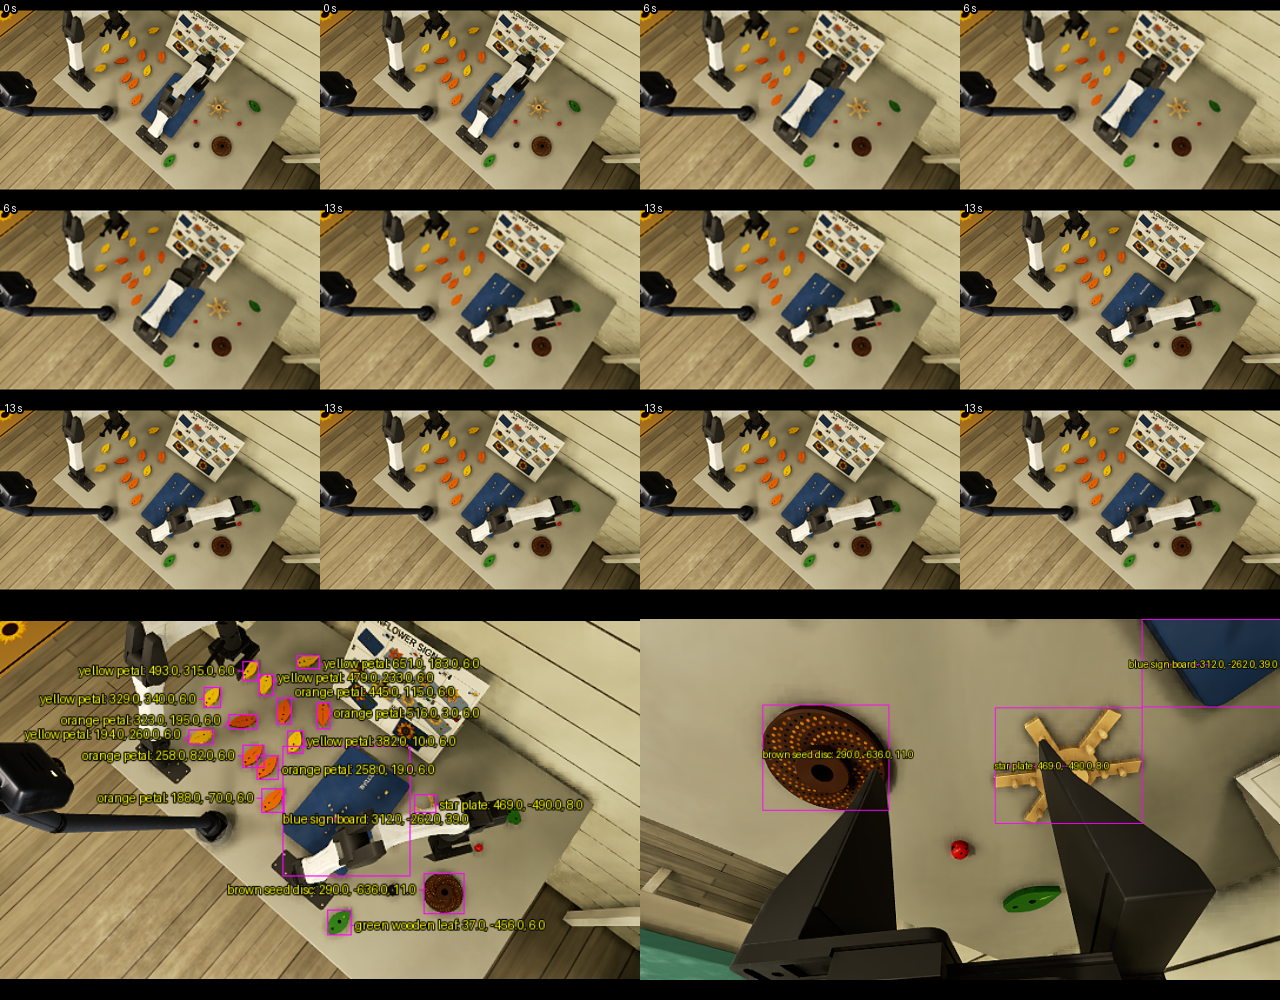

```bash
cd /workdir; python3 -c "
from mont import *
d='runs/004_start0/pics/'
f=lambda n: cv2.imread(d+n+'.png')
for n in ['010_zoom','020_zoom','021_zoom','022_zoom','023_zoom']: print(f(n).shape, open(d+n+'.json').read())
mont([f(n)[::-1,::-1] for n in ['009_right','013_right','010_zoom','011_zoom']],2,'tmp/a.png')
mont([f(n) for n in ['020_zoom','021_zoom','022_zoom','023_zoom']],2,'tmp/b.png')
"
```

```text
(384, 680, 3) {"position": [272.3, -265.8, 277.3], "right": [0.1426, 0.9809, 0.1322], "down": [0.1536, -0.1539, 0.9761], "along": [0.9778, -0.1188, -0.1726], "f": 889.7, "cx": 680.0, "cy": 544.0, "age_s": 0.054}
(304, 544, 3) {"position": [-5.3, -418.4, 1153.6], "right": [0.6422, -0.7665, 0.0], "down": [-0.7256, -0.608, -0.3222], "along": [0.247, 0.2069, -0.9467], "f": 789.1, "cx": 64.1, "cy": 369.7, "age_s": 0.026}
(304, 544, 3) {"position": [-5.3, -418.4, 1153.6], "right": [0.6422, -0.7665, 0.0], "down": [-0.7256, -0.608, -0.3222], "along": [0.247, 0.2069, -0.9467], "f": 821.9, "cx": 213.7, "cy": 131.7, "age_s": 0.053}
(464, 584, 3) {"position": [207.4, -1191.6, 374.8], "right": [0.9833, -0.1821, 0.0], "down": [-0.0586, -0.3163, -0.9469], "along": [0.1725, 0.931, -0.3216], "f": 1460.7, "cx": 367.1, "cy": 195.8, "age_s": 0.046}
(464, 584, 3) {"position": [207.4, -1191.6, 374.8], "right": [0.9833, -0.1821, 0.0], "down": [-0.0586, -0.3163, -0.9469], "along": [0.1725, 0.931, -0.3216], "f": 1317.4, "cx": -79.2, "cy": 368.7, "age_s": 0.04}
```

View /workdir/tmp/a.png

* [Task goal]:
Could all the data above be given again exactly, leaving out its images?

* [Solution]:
```bash
cd /workdir; python3 -c "
from mont import *
d='runs/004_start0/pics/'
f=lambda n: cv2.imread(d+n+'.png')
for n in ['010_zoom','020_zoom','021_zoom','022_zoom','023_zoom']: print(f(n).shape, open(d+n+'.json').read())
mont([f(n)[::-1,::-1] for n in ['009_right','013_right','010_zoom','011_zoom']],2,'tmp/a.png')
mont([f(n) for n in ['020_zoom','021_zoom','022_zoom','023_zoom']],2,'tmp/b.png')
"
```

```text
(384, 680, 3) {"position": [272.3, -265.8, 277.3], "right": [0.1426, 0.9809, 0.1322], "down": [0.1536, -0.1539, 0.9761], "along": [0.9778, -0.1188, -0.1726], "f": 889.7, "cx": 680.0, "cy": 544.0, "age_s": 0.054}
(304, 544, 3) {"position": [-5.3, -418.4, 1153.6], "right": [0.6422, -0.7665, 0.0], "down": [-0.7256, -0.608, -0.3222], "along": [0.247, 0.2069, -0.9467], "f": 789.1, "cx": 64.1, "cy": 369.7, "age_s": 0.026}
(304, 544, 3) {"position": [-5.3, -418.4, 1153.6], "right": [0.6422, -0.7665, 0.0], "down": [-0.7256, -0.608, -0.3222], "along": [0.247, 0.2069, -0.9467], "f": 821.9, "cx": 213.7, "cy": 131.7, "age_s": 0.053}
(464, 584, 3) {"position": [207.4, -1191.6, 374.8], "right": [0.9833, -0.1821, 0.0], "down": [-0.0586, -0.3163, -0.9469], "along": [0.1725, 0.931, -0.3216], "f": 1460.7, "cx": 367.1, "cy": 195.8, "age_s": 0.046}
(464, 584, 3) {"position": [207.4, -1191.6, 374.8], "right": [0.9833, -0.1821, 0.0], "down": [-0.0586, -0.3163, -0.9469], "along": [0.1725, 0.931, -0.3216], "f": 1317.4, "cx": -79.2, "cy": 368.7, "age_s": 0.04}
```

View /workdir/tmp/a.png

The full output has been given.